Le résultat de simulate est un jeu de données avec une rangée pour chaque rangée de newdata et une colonne pour chacune des nsim simulations. Ce résultat permet notamment de produire un intervalle de prédiction, c’est-à-dire un intervalle qui devrait contenir une certaine fraction des observations individuelles si le modèle est correct. Dans l’exemple ci-dessous, nous extrayons les quantiles à 2.5% et 97.5% de chaque rangée de rich_sims et les ajoutons à pred_df comme bornes d’un intervalle de prédiction à 95%. Cet intervalle est visualisé avec la fonction geom_ribbon de ggplot2.

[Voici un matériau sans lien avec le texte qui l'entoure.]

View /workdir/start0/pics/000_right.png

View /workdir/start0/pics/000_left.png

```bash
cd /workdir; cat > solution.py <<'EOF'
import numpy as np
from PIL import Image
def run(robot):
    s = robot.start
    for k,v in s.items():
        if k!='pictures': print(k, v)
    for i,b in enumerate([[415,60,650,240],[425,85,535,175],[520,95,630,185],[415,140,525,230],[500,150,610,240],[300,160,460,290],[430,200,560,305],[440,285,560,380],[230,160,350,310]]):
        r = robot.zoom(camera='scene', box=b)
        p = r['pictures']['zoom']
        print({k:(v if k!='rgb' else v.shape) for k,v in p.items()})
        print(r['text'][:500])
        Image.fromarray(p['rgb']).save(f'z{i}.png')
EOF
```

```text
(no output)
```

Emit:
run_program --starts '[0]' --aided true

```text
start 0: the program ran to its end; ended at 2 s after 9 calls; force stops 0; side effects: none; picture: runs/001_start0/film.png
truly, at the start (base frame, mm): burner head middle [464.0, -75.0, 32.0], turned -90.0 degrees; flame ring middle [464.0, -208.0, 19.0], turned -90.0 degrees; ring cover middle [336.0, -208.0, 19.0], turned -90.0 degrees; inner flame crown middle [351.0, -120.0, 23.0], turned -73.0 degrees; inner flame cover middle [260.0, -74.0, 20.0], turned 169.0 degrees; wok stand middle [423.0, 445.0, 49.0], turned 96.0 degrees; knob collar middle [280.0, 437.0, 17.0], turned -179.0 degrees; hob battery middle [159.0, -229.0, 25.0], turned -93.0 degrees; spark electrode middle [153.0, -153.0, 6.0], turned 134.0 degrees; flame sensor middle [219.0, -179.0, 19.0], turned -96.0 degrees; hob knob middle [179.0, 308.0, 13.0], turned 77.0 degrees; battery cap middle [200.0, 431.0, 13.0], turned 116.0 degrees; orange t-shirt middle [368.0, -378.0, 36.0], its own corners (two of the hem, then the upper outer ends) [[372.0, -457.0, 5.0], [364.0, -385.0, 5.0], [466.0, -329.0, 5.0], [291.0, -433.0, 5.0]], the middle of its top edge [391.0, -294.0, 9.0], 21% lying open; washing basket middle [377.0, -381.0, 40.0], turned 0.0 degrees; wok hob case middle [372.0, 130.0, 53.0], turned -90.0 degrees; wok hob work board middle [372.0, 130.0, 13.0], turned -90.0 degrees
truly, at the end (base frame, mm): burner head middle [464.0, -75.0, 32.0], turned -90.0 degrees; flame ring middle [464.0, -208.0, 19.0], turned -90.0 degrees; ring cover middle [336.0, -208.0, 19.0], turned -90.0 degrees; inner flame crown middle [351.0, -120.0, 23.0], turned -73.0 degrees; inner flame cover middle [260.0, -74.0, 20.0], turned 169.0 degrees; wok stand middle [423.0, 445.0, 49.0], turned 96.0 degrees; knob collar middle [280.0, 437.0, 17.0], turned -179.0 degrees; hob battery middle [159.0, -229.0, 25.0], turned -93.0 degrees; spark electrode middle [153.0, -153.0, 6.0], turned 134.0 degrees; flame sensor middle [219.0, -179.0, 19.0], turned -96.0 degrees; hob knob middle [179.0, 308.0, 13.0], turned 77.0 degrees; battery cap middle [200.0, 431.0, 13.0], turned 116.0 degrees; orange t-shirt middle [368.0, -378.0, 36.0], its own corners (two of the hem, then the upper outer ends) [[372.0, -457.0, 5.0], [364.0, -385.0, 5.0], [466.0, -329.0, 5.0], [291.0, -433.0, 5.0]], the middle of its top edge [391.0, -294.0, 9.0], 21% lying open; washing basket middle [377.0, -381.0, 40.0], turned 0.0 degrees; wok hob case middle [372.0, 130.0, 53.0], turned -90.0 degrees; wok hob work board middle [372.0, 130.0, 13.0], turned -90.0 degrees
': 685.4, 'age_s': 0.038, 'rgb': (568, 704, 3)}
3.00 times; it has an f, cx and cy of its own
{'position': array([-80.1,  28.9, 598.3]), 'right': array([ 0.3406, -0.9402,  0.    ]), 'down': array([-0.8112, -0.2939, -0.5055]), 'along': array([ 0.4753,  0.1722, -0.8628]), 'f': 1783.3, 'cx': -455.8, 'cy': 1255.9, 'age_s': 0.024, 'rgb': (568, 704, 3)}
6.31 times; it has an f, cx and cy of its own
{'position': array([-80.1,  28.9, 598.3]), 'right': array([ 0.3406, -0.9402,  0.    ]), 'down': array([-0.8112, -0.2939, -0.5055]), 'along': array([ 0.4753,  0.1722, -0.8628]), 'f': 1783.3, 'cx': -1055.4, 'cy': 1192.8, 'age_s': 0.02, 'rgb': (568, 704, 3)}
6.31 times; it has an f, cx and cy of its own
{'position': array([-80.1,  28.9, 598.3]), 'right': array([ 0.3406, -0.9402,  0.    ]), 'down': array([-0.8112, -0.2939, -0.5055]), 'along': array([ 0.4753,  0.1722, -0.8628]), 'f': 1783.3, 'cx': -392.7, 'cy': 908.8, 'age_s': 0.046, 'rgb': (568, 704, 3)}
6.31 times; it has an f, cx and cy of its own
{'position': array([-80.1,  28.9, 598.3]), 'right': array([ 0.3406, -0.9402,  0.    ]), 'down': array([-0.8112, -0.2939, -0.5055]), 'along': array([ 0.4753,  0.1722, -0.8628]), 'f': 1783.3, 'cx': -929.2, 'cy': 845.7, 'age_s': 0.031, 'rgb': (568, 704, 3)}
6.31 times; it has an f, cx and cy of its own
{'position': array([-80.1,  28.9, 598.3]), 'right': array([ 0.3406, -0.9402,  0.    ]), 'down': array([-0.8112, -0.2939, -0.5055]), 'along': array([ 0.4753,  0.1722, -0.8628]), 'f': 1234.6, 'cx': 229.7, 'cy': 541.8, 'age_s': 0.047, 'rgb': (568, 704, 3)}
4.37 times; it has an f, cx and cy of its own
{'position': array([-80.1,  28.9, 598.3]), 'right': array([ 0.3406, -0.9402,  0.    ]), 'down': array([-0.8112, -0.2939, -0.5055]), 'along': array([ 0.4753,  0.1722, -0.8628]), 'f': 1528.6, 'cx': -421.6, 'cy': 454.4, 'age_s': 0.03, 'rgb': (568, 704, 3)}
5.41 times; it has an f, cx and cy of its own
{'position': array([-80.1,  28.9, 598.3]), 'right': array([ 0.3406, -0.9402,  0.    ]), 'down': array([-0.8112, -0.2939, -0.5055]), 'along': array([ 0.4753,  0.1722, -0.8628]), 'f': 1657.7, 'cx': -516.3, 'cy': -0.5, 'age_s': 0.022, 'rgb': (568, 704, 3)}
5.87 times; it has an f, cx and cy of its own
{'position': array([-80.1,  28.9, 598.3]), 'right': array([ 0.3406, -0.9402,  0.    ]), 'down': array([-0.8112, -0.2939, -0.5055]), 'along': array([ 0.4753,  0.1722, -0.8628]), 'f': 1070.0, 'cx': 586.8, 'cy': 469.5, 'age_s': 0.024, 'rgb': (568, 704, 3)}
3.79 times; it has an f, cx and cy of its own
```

pred_df$q025 <- apply(rich_sims, 1, quantile, probs = 0.025)
pred_df$q975 <- apply(rich_sims, 1, quantile, probs = 0.975)

ggplot(pred_df, aes(x = NAP, y = rich_pred2, color = Exposure, fill = Exposure)) +
    geom_point(data = rikz, aes(y = Richness)) +
    geom_ribbon(aes(ymin = q025, ymax = q975), alpha = 0.3, color = "white") +
    geom_line() +
    facet_wrap(~ Beach) +
    scale_color_brewer(palette = "Dark2") +
    scale_fill_brewer(palette = "Dark2")

Notez que dans cet exemple, les simulations pour les plages connues utilisent le \(\beta_0\) estimé, tandis que celles pour la plage inconnue NA génèrent une valeur de \(\beta_0\) à partir de sa distribution. On s’attendrait donc à ce que l’intervalle soit plus large pour la plage inconnue. Cette différence est imperceptible ici car l’effet aléatoire des plages, après avoir tenu compte de l’indice d’exposition, est très minime. Donc l’incertitude représentée est presque exclusivement due à la variation des observations individuelles selon la distribution de Poisson.

Incertitude des paramètres

La fonction simulate tient compte de la variation des observations individuelles autour de leur moyenne et (optionnellement) de la variation des effets aléatoires, mais suppose que les paramètres du modèle (effets fixes et variances des effets aléatoires) sont exacts. Le bootstrap paramétrique, implémenté par la fonction bootMer de lme4, est une façon d’inclure l’incertitude sur les estimés des paramètres:

  • D’abord, on simule à partir du modèle ajusté de nouvelles valeurs de la réponse pour le jeu de données original.

  • Ensuite, on réajuste le modèle avec ces données simulées.

  • Finalement, on appelle predict ou simulate à partir du modèle réajusté.

En répétant ce processus un grand nombre de fois, on obtient soit un intervalle de confiance pour les prédictions moyennes (avec predict), soit des intervalles de prédiction qui incluent l’incertitude des paramètres (avec simulate).

Nous ne ferons pas la démonstration de cette méthode dans le cours. Cependant, notez qu’un bootstrap avec \(N\) réplicats requiert \(N\) ajustements du GLMM, ce qui peut nécessiter un long temps de calcul pour un modèle complexe.

Références

  • Bolker, B. et al. (2009) Generalized linear mixed models: a practical guide for ecology and evolution. Trends in Ecology and Evolution 24: 127-135.

  • Harrison, X.A. et al. (2018) A brief introduction to mixed effects modelling and multi-model inference in ecology. PeerJ 6: e4794.

  • Zuur, A.F., Ieno, E.N., Walker, N.J., Saveliev, A.A., Smith, G.M. (2009) Mixed Effects Models and Extensions in Ecology with R. New York, Springer-Verlag.